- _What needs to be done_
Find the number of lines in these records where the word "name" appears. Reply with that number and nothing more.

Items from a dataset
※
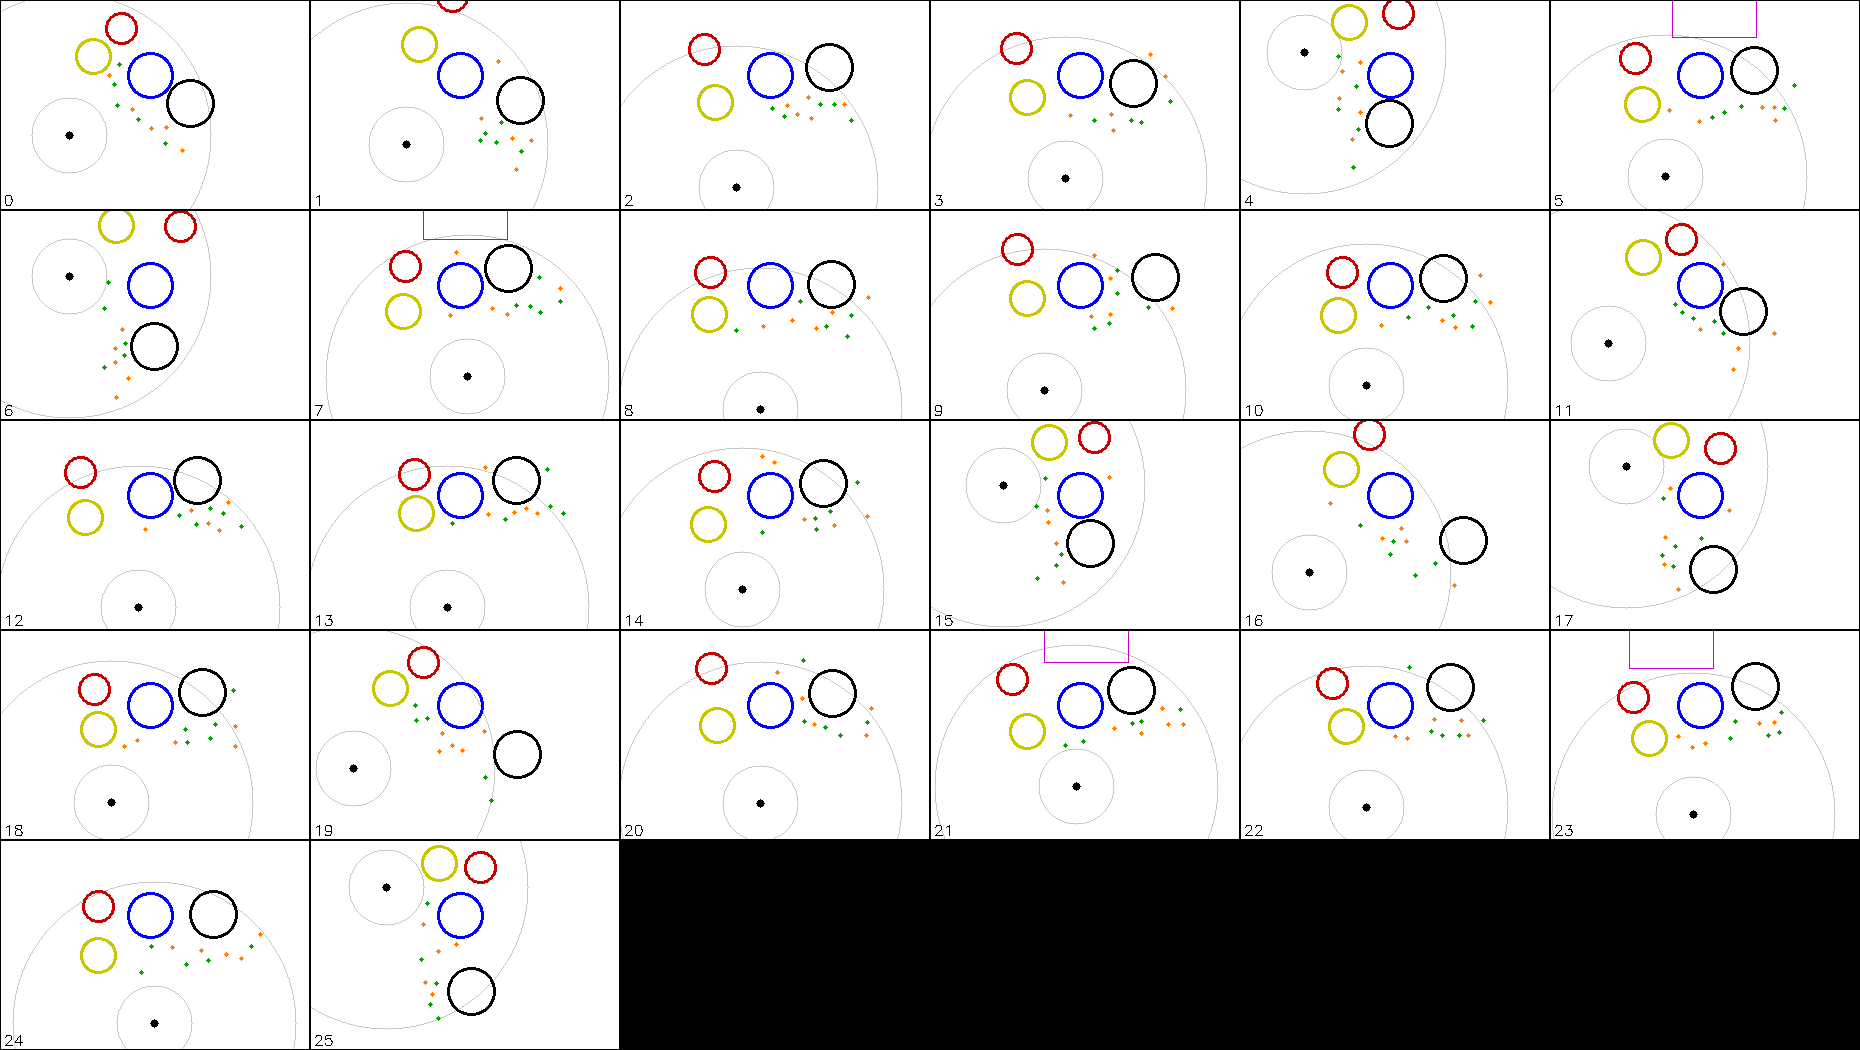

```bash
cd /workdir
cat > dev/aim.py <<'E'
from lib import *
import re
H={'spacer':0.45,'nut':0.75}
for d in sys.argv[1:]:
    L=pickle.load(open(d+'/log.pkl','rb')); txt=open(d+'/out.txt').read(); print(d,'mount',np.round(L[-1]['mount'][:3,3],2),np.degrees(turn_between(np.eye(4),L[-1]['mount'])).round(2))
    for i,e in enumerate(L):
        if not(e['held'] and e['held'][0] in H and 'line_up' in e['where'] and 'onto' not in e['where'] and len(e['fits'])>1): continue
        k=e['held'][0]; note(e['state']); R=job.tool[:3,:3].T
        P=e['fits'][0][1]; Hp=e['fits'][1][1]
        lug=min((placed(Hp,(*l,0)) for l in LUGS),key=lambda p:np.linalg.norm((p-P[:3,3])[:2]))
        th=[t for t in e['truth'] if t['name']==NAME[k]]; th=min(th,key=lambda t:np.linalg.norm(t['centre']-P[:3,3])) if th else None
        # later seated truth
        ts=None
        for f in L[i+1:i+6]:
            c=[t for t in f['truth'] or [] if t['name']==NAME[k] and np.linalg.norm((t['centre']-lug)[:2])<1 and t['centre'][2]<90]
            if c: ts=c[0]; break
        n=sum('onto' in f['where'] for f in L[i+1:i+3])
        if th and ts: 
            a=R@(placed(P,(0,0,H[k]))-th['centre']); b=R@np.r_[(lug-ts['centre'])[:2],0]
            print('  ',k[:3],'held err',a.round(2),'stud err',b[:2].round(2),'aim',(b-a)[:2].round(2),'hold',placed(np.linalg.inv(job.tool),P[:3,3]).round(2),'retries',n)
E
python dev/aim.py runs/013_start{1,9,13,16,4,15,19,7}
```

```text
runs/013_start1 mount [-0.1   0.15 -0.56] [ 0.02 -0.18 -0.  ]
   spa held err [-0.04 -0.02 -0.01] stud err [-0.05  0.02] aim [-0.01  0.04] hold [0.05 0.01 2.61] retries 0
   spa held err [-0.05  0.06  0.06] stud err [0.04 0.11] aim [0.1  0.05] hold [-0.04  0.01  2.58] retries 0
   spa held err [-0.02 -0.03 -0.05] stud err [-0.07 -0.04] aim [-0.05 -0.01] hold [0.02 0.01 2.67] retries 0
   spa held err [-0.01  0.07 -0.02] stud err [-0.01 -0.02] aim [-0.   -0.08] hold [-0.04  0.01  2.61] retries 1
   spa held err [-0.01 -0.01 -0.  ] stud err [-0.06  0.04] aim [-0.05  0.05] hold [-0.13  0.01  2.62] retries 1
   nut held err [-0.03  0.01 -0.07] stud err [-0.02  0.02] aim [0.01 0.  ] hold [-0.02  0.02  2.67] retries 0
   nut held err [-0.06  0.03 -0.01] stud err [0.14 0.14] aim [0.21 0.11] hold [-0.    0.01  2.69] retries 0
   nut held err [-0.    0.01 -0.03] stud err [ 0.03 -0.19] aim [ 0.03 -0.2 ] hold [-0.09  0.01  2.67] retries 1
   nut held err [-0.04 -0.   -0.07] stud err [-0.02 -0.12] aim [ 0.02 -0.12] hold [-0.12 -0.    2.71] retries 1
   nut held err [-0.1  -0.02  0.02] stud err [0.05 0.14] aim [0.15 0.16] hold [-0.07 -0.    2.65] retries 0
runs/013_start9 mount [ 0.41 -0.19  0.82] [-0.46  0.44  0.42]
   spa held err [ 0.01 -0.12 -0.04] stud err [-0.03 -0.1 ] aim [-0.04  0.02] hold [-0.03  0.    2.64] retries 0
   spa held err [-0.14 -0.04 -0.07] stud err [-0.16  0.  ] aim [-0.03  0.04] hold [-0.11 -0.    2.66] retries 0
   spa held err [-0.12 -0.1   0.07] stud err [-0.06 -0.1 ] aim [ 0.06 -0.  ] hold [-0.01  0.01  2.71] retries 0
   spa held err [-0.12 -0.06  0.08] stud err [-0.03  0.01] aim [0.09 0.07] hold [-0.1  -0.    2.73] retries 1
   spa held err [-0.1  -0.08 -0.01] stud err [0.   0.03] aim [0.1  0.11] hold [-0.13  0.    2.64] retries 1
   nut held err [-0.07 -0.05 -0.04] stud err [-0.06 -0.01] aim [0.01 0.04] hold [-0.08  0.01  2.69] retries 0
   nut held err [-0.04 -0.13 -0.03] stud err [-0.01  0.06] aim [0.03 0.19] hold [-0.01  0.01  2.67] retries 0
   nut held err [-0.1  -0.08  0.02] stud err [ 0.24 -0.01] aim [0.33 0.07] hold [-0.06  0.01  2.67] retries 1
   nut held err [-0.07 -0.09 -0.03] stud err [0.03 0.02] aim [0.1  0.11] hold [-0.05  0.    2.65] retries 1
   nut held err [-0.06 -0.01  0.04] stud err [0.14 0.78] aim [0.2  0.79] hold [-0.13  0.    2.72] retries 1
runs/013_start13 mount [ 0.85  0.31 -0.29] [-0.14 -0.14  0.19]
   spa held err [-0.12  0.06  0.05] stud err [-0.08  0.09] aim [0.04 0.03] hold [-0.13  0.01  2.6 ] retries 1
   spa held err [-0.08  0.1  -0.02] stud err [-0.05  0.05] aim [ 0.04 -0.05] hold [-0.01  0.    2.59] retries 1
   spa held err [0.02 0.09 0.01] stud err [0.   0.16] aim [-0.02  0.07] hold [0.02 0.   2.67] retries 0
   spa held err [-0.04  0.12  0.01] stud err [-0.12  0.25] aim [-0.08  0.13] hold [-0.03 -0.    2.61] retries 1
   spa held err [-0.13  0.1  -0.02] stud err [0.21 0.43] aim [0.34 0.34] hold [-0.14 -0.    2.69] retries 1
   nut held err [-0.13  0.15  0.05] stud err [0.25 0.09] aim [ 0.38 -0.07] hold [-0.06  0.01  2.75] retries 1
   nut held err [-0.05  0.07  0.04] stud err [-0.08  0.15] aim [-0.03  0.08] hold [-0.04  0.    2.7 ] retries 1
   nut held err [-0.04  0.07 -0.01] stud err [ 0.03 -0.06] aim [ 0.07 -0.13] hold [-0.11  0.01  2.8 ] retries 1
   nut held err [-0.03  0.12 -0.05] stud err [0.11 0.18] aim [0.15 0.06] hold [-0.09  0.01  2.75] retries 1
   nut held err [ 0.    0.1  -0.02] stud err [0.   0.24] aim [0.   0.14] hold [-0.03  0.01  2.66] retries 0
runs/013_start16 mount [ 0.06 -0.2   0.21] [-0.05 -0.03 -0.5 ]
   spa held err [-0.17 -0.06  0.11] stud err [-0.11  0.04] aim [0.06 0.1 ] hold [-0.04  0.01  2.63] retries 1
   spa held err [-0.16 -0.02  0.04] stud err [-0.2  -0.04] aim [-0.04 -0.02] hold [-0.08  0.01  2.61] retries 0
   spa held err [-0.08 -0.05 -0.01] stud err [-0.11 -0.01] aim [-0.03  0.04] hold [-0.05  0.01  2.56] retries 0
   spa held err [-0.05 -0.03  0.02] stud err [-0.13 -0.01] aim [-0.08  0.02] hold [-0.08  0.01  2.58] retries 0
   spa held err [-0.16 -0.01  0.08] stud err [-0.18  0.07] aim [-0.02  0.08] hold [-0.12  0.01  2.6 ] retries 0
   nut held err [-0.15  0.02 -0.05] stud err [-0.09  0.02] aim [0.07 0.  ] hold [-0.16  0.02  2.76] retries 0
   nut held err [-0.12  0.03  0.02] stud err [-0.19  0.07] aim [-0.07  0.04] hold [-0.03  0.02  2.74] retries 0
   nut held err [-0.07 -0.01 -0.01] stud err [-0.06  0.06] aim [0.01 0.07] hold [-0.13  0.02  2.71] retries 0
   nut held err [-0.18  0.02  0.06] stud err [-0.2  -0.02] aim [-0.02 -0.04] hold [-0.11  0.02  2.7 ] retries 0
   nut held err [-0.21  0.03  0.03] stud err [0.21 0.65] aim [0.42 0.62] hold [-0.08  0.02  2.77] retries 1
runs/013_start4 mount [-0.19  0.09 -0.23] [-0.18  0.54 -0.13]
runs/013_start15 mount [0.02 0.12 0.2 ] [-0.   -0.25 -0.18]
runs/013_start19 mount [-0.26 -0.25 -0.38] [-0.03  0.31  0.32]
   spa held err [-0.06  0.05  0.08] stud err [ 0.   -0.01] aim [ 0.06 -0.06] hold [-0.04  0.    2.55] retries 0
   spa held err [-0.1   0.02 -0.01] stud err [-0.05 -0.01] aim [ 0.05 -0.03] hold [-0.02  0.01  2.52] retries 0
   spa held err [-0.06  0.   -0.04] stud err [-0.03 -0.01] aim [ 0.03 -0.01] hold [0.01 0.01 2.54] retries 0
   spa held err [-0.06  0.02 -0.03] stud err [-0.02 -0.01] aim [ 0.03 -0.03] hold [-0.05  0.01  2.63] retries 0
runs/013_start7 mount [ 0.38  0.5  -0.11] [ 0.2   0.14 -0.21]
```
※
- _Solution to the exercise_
2